Car oui, il y avait déjà une Miss Marvel depuis 1977. Il n'est pas rare, dans les comics, qu'un personnage change de nom ou de costume, selon de très complexes aléas scénaristiques... et selon les brouilles parfois explosives entre auteurs. Bref, Miss Marvel est récemment devenue Captain Marvel, laissant la place libre pour cette jeune successeure.

Miss Marvel est un personnage particulièrement symbolique. A sa création, elle s'appelle Carole Danvers et travaille pour le Secrétariat d'Etat à la Défense en pleine Guerre Froide. Elle est chargée de surveiller la base spatiale de Cap Canaveral. Elle sera l'une des toutes premières super-héroïnes autonomes, alors que les personnages féminins sont habituellement membres de groupes. Si les X-Men ou les Quatre Fantastiques avaient chacun une femme dans leurs rangs, tous les héros qui font cavalier seul sont des hommes.
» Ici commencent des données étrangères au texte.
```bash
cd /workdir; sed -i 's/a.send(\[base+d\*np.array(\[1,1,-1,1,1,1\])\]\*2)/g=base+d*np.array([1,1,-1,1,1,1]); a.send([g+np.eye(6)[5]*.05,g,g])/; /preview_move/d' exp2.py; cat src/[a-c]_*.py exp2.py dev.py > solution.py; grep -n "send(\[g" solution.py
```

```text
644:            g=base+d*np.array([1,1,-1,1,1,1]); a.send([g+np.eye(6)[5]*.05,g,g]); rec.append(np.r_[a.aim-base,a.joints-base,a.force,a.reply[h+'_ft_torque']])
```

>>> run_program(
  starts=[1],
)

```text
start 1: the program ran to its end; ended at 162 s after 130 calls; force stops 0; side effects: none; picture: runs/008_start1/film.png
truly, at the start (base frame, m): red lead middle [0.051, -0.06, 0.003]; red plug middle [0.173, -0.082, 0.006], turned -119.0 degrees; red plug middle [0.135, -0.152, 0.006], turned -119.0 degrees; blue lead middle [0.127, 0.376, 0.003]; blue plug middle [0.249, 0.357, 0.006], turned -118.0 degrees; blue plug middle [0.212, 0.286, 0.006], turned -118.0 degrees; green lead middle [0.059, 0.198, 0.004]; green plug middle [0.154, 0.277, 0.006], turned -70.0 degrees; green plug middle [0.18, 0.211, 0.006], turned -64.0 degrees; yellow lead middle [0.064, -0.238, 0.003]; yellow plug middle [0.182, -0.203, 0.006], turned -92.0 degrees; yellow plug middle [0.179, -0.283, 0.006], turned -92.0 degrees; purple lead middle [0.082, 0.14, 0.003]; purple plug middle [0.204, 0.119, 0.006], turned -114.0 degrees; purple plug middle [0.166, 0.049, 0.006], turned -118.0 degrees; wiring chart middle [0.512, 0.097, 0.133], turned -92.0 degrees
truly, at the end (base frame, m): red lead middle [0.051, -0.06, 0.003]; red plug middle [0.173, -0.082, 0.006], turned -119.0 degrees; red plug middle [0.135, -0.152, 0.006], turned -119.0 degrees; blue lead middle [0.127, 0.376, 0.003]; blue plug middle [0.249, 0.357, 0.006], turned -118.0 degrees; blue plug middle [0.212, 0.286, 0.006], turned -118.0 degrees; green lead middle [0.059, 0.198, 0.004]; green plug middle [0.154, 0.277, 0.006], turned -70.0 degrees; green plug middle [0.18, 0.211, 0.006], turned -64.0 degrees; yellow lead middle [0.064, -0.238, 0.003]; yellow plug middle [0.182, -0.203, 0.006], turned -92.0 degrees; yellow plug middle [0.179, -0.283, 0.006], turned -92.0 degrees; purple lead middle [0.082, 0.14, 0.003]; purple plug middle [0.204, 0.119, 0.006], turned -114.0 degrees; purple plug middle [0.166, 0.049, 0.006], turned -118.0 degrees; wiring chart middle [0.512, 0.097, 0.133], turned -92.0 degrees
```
A l'époque, Carole Danvers est un personnage révolutionnaire qui vient s'inscrire dans la deuxième vague de luttes pour les droits des femmes aux Etats-Unis. Forte, belle et indépendante, elle sera vite victime de ce rôle. Au début des années 1980, elle est kidnappée par un super-vilain et revient enceinte. Une affaire de viol –très tordue— qui fait scandale: la belle blonde devenue mère célibataire se retrouve au chômage technique. En quasi-retraite pendant plus de 25 ans, au cours desquels elle ne fait que de rares apparitions, elle sera pleinement réhabilitée en 2006.

Marvel, une vision pessimiste de l'Amérique

Cette année-là, l'univers Marvel est en plein chamboulement. Les auteurs ont transformé la totalité de leurs séries en une énorme métaphore d'un grand débat sociétal américain: faut-il préférer la sécurité à la liberté? Après une énorme explosion qui coûte la vie à des milliers de personnes, le gouvernement réclame de nos héros de se régulariser en dévoilant leurs identités et en travaillant directement pour les services officiels.

Dans cet épisode crucial de l'histoire récente de Marvel, une partie des personnages rejoint Iron Man pour défendre cette politique de fichage généralisé à des fins de sécurité. L'homme de fer est alors non seulement marchand d'armes mais aussi Secrétaire d'Etat à la Défense. Une représentation colorée des néoconservateurs de l'administration Bush.

En face, les tenants des libertés individuelles et du droit à la vie privée suivent Captain America, figure historique de la démocratie américaine. Le sort réservé à Captain America cause alors un débat national aux Etats-Unis tant cette métaphore est pessimiste et lourde de symbolisme.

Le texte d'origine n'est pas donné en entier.